Many people worry by focusing on the problem or situation, rather than thinking about how to make the problem go away or improve the situation that is causing them distress. When we change our method and focus instead on the solution – the problem-solving aspect of the worrisome situation – we are more able to focus on those things we can change. Problem-solving moves us toward more constructive alternatives, and has a more positive effect on our mood, while also allowing us to find potential solutions.
*Julie’s daughter chronically refuses to do homework and is disrespectful to mom when asked about it. Julie keeps ruminating about how her daughter is ruining her grades and will not get into a good college.
*Samantha’s husband is always late and she feels it leaves her holding the bag with friends who are waiting for them. She fumes about his rudeness thinks his behavior is disrespectful and becomes moody and quiet when in that situation.
*When Norene feels excluded by the girls in her 5th-grade class, she feels sad and worried. Even her best friend sometimes prefers to play with other girls and then leaves her out.
You can see how easy it would be to focus on the problem part of these situations and become trapped in a cycle of feeling sad, anxious, and upset. In all of these cases, the individual has no control over the behavior of the other person and may feel unable to find a reasonable solution. But the real answer is in trying to figure out what you can control and taking action in that area, rather than ruminating about what someone else did to you.
Here are some things to consider:
* Problem-solving is closed-ended, rather than a continuous stream of thoughts. Julie can consider thinking about how she will deal with her daughter’s behavior today… by ignoring it, by imposing consequences, or by talking to the school guidance counselor. Any of those is more helpful than thinking about a destroyed college career that has not yet happened.

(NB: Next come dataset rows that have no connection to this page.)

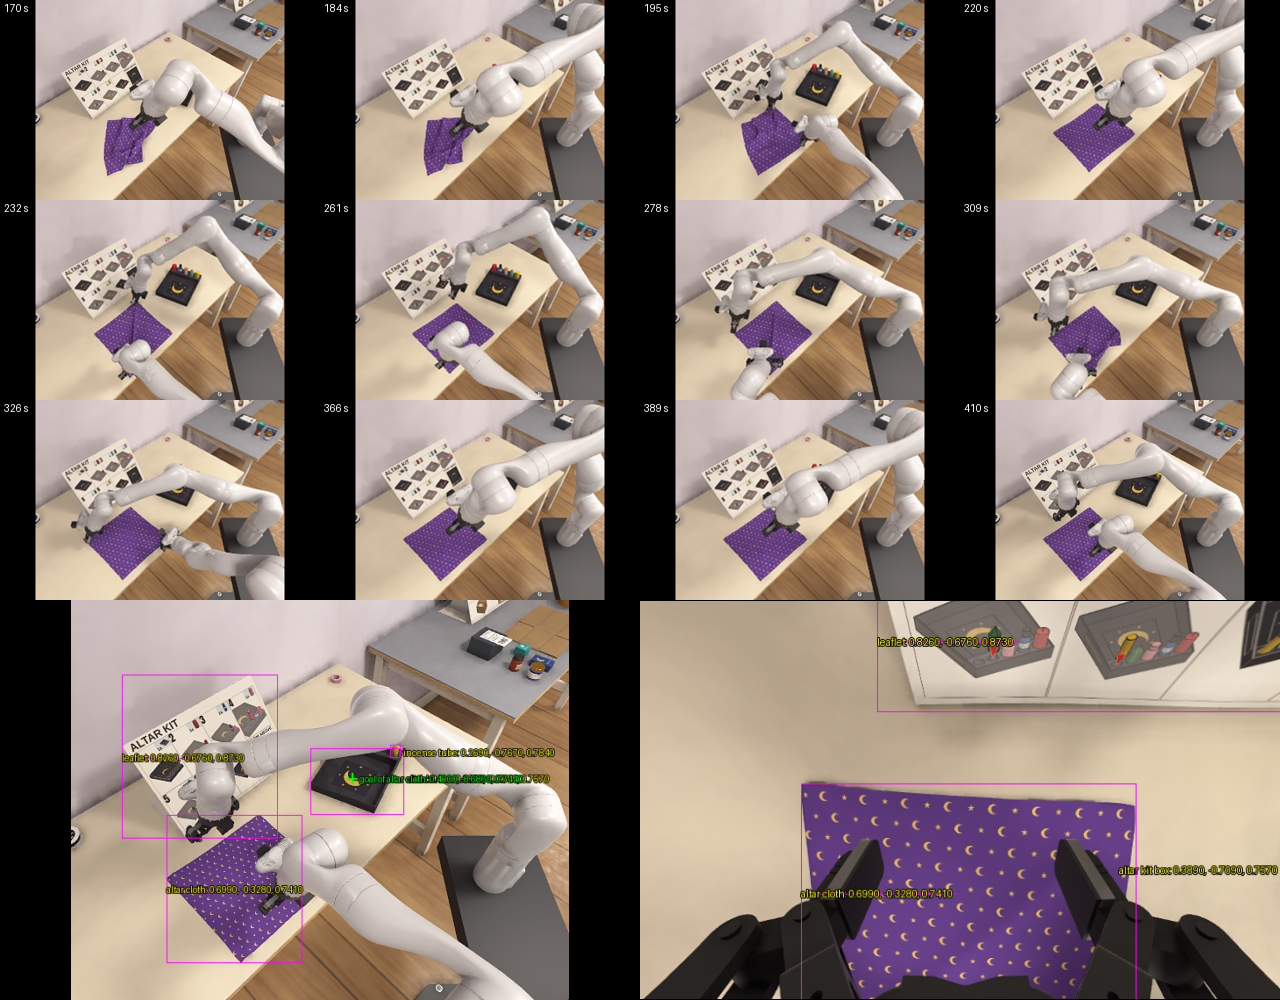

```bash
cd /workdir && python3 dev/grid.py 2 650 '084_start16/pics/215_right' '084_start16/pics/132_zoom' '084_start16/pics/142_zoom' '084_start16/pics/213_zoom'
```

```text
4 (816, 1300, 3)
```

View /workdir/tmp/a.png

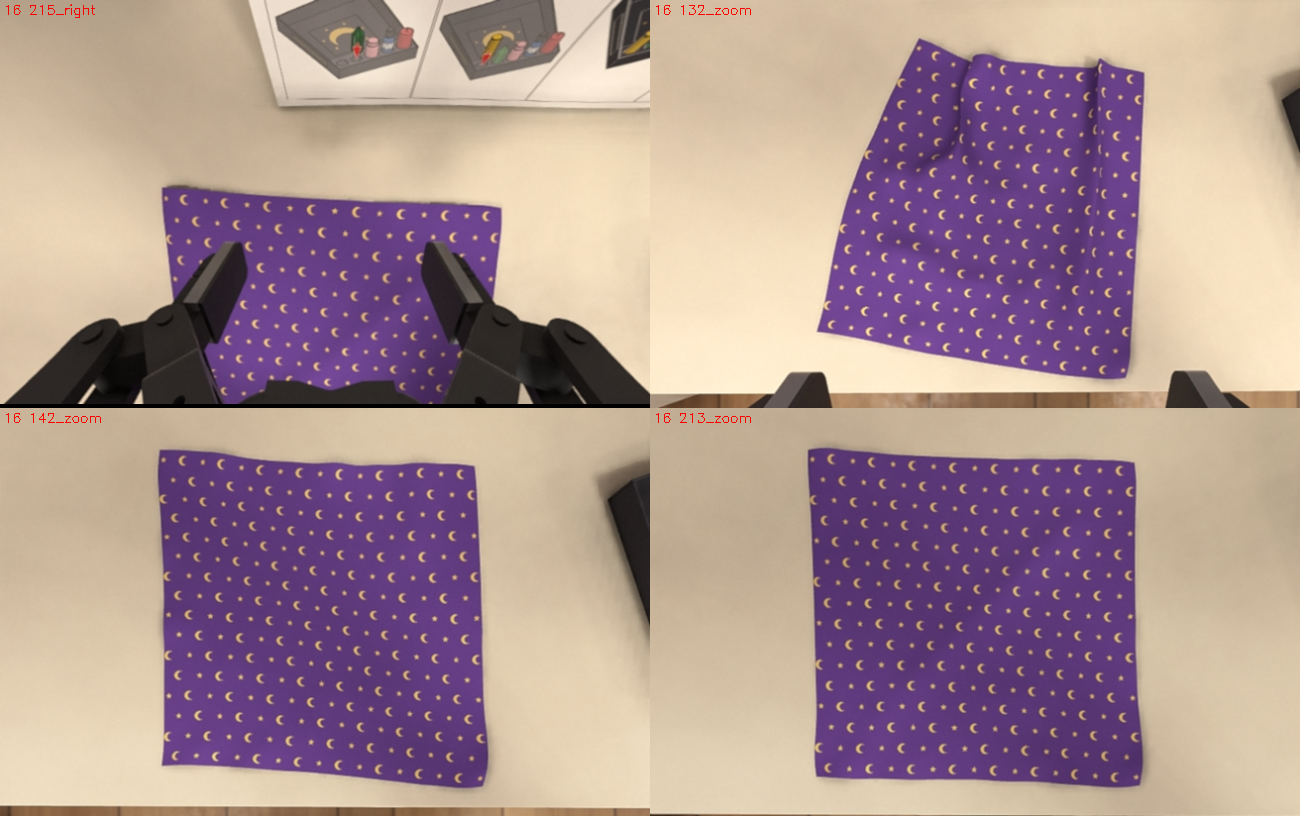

* Problem-solving is sequential and organized. When we are upset, our thinking is often random and disorganized. When we try to solve a problem, our thinking is an orderly progression of steps. In the example above, Samantha can think in advance about her husband’s tardy behavior, and select some steps that may help: talking to him in advance, telling him an earlier time to be there, warning friends and suggesting they order appetizers. In each instance, she can consider the likelihood of her idea working and how her husband will react.
* Problem-solving is solution-oriented and focuses on possible outcomes instead of on the cause of the situation. Norene may be worried that her friend no longer likes her, or that the other girls are encouraging her friend to exclude her. If she tries to think of solutions (perhaps with the help of her mom or a teacher) she may decide to play with someone else, or talk to her friend and let her know that her feelings are hurt.
* Problem-solving reduces stress. In all of the cases above, a problem-solving approach will lower stress, and make a person feel less sad and anxious, whereas focusing on the problem or cause of the situation is likely to continue to increase stress.
* Problem-solving improves our sense of self. When we problem-solve, we feel more positive about ourselves and recognize that we are being more resourceful. When we focus on the cause or the triggers, we feel helpless and ineffective, giving us a negative view of ourselves.
Problem-focused thinking is a frequent source of stress. Focusing on what you can control, and how you can change things, is a more appropriate coping mechanism and improves your sense of personal effectiveness. Learning to problem solve is much easier, once you have developed the cognitive behavioral techniques to identify your thoughts, label your emotions, and recognize how the stress is affecting your daily life.